Austin Wilder era um enigma. Um homem que lia, que mantinha a casa meticulosamente limpa, com tudo no seu devido lugar e, no entanto, ostentava a reputação de fora da lei.
– Sim – ele confirmou. – Como você sabe?
– Você faz esse tipo.
Ele deu uma risada curta.
– A maioria das pessoas diria o contrário.
– A maioria das pessoas não viu você pegando livros emprestados pelos últimos vinte anos.
Ele soltou uma gargalhada seca.
– Faz sentido. Então, quando você apresentar o plano do museu para o conselho… acha mesmo que eles vão aprovar? Nós dois sabemos bem quem manda em tudo na Main Street.
– É, eles mandam em tudo mesmo… E é aí que entra… o segundo favor.
– O segundo favor tem a ver com o conselho municipal – ele afirmou secamente.
– Isso.
– E como você espera que eu te ajude se todo mundo ali me vê como mais um Wilder problemático, igual aos que vieram antes de mim?
Ela ajustou o tom de voz novamente.
–Não importa o que eles pensam.

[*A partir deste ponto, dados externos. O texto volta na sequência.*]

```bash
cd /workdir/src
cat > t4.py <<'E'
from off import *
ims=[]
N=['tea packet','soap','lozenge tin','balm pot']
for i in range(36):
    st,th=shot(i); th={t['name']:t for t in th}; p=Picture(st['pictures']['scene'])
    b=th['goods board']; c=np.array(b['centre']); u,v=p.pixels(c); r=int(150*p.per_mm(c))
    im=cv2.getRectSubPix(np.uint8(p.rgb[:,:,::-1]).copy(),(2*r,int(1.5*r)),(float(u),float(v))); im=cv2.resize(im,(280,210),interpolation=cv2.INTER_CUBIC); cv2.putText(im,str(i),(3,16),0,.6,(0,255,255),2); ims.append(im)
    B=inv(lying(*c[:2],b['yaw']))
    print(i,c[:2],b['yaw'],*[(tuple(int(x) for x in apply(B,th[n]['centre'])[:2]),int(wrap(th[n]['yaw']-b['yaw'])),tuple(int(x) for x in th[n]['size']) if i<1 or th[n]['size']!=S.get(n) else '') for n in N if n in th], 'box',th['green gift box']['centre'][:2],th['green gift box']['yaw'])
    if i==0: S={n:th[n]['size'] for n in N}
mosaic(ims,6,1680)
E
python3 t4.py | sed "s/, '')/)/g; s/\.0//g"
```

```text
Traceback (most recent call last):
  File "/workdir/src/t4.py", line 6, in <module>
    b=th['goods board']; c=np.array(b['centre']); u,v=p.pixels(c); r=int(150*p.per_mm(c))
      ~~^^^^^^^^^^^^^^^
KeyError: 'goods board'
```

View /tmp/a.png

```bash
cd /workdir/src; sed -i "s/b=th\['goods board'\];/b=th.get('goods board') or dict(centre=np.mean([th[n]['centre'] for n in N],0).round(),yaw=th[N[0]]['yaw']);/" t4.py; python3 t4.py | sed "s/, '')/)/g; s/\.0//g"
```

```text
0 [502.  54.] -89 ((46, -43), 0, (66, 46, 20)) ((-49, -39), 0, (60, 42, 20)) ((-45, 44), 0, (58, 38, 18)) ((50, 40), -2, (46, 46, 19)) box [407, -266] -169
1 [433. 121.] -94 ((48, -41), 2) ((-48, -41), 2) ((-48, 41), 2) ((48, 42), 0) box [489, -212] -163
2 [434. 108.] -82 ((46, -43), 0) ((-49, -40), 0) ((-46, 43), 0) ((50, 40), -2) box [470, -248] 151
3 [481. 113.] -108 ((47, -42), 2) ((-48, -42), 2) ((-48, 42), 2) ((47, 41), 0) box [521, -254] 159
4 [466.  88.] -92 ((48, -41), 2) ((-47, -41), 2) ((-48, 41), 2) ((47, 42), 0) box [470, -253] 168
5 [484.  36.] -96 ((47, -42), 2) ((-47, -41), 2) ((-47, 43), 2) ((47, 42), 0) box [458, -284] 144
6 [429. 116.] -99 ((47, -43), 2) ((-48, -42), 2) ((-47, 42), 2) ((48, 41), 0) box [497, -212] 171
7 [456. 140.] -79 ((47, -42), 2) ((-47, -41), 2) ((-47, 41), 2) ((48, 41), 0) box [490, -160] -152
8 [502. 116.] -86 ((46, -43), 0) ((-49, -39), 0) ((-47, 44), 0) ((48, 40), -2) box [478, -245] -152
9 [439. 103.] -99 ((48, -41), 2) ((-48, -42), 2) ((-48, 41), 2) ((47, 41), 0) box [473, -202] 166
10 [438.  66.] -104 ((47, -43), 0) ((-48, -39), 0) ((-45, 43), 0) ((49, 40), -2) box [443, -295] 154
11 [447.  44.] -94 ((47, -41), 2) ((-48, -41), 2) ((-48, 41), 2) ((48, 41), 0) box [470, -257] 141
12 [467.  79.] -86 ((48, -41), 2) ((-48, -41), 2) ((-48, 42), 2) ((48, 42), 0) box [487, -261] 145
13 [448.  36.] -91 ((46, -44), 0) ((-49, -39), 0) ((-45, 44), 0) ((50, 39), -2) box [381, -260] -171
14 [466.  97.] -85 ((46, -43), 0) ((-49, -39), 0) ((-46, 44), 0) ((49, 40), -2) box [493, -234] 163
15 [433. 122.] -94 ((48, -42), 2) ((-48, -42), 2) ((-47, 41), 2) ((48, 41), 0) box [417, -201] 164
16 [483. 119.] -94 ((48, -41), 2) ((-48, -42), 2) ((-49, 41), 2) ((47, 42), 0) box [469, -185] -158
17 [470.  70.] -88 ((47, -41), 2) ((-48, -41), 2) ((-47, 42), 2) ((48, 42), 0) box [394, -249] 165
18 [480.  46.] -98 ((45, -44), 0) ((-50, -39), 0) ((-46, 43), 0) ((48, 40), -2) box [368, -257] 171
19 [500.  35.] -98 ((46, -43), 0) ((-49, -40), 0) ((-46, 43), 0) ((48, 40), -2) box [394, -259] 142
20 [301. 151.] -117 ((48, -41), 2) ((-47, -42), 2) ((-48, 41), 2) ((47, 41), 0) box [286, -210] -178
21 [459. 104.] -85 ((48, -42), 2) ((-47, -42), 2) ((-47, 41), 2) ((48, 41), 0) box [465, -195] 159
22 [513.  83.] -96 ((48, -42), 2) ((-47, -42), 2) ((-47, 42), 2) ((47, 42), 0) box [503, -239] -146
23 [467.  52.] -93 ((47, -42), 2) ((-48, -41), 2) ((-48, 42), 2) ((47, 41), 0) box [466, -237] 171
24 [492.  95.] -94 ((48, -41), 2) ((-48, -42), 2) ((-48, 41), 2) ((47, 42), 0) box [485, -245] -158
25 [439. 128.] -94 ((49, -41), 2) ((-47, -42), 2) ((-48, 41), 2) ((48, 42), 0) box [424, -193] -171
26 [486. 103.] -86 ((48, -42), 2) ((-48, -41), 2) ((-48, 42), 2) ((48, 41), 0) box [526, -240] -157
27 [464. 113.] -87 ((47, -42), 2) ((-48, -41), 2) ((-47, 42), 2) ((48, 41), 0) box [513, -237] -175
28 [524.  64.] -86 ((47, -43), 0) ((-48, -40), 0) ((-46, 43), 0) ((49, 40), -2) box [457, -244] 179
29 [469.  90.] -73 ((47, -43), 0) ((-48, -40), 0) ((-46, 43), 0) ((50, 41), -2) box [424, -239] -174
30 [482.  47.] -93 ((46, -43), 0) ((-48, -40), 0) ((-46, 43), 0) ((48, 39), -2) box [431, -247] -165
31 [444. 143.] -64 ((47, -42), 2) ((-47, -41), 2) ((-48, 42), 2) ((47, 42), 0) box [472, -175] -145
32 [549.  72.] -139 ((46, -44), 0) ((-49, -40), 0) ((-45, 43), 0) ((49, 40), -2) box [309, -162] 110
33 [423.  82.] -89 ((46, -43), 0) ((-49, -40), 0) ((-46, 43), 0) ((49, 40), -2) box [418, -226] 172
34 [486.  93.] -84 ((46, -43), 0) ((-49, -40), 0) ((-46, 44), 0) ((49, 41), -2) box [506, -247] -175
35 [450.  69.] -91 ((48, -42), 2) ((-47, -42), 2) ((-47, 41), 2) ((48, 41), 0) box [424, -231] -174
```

O voto é seu. O voto da família fundadora.
Ele esfregou o queixo, e o som da barba rala contra a palma da mão fez com que a coluna dela se arrepiasse.
–Ah… entendi. Então você não quer só pegar as relíquias e os diários da minha família para montar um museu. Você quer que eu compareça, em pessoa, e exerça um direito de voto que escolhi nunca exercer.
Bem, vendo por essa perspectiva…
–Essa era a minha esperança.
–E tudo pra quê? Pela manutenção da glória da sua família?
–Eu já disse – ela respondeu, tentando disfarçar a frustração. – Eu… Eu não quero isso. Quero apresentar a história de um jeito real e…
–E seguir espalhando essas suas versões sensacionalistas da história.
–Não são minhas versões.
–Você é uma Talbot.
Como se isso encerrasse a discussão.
–E você é um Wilder, mas…
–Acho que você sabe onde fica a saída.
Ela ficou tão chocada que quase não entendeu o que ele falou.
–O quê?
–Você me ouviu. Você sabe onde fica a saída.
–Eu… eu…
–Não bastou dizer não? Então que tal de jeito nenhum?
Com isso, ele se levantou e gesticulou para a porta. E Millie Talbot se viu mais uma vez na varanda, sem artefatos, sem aliados e sem esperança.